Thursday, April 15, 2021

Daunte Wright and the bonfire of the vanities

Styx agrees (see the video below) that twenty-six-year police veteran Kim Potter is at fault for the death of 20-year-old Daunte Wright (whom she shot in the chest) because of her negligence and incompetence.  Allegedly, Potter accidentally reached for the wrong weapon—her gun instead of her taser.  Styx—and I immediately thought the same thing—boggles at the idea that Potter could be so incompetent as not to know which weapon was which.  Did she not train extensively with both weapons?  

I just looked at a few diagrams of how police officers wear their weapons and equipment.  In some cases, the taser sits on the opposite hip from the firearm.  In other cases, the taser and firearm sit together on the officer's belt.  However, all the diagrams make clear that the motion for unholstering one's gun is completely different from the motion for bringing out one's taser.  Assuming proper training and good muscle memory (which a twenty-six-year veteran ought to have), there should be zero question of which weapon one is bringing to bear.  The excuses for Officer Potter ring hollow, and to me, she can only be seen as incompetent.

People will be tempted to draw certain conclusions from this incident.  Most obviously, the lunatic left will automatically play the race card (Potter is white; Wright was black).  Less obviously, some will mumble and grumble about the folly of placing women in combat situations.  Neither conclusion is legitimate or even justified by this incident.  To broaden the discussion to all women is to engage in the same identity politics as leftists do.  If you want to build a larger case about removing women from the police force (and from the military), then assemble your evidence and make a grand, sweeping case.  In the meantime, it's unwise to extrapolate from a single incident.
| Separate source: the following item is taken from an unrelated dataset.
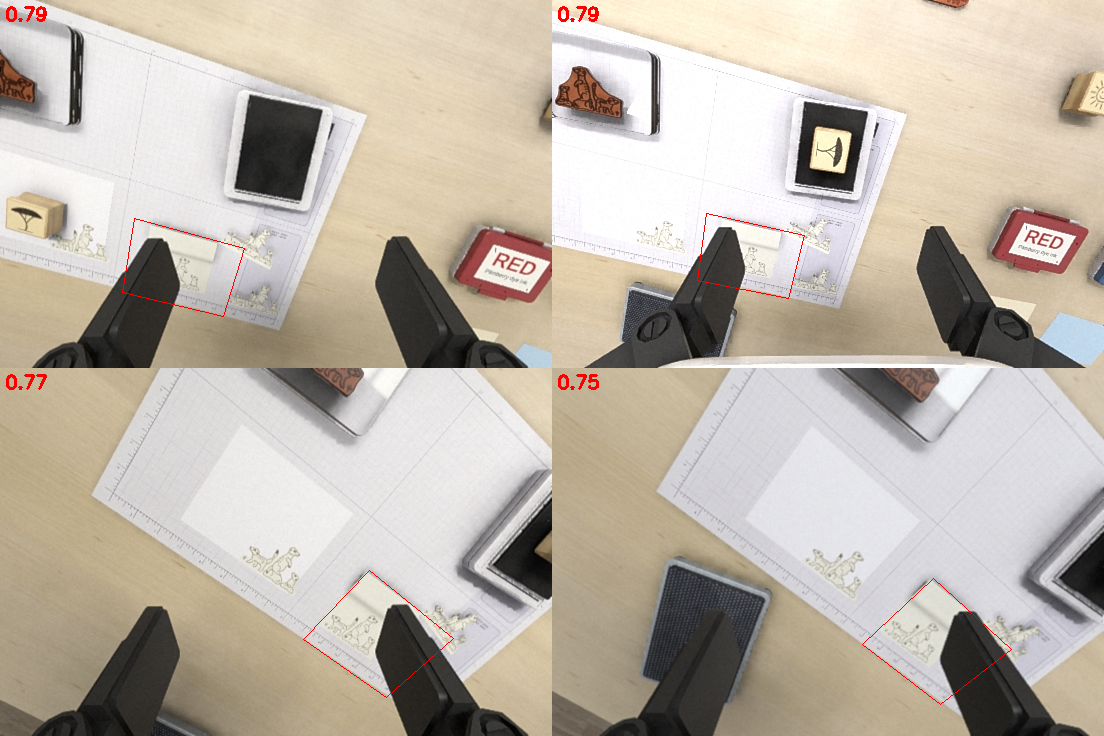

What seems clear (we still await more information) is that Potter was indeed incompetent.  The irony is that she was training another officer when the incident occurred.  Wikipedia says this about the aftermath:

Two days after the shooting, Potter and Brooklyn Center police chief Tim Gannon resigned from their positions, and Potter fled her home after her address was leaked on social media.

The other side of the story is that Wright had been stopped for driving with expired plates (Wright's mother claims her son had been stopped for having air freshener dangling from his rear-view mirror; such air fresheners are apparently illegal in Minnesota).  When the cops pulled his records up on their computer, they saw Wright had a still-open arrest warrant for armed robbery, and that he was likely in violation of his post-bail release because he was once again in possession of a gun.  The cops attempted to arrest Wright, who actively resisted the arrest.  This is when Officer Potter announced she would tase Wright but instead ended up drawing the wrong weapon and shooting the young man in the chest.

Even with the addition of this more cop-sympathetic dimension of the story, Officer Potter still looks incompetent.  I find it hard to sympathize with her; this was more than just "an honest mistake."  At the very least, she ought to be punished for extreme negligence.  I don't know the legal terms for this situation, but I'd say Potter is definitely culpable.  Maybe, as more facts become known, I'll adjust my opinion to the reality, but for now, the evidence surrounding Potter's actions, with its strong implication of rank incompetence, strikes me as fairly damning.

Here's Styx's take:

Responding to the death of Daunte Wright with rioting and looting is, of course, stupid.  Unfortunately, given the emotional maturity of the types of people who are given to rioting, such stupidity is predictably inevitable.  I'd have more sympathy for Minnesota if it hadn't already proven to be a shithole of a state shackled by stupid laws (air freshener?  really?) and run by a malefic asshole of a governor—Tim Walz, who, like Andrew Cuomo, shunted COVID-infected patients into nursing homes.  Walz has also been vocal about the presumed guilt of Officer Derek Chauvin, who is being tried for the murder of George Floyd.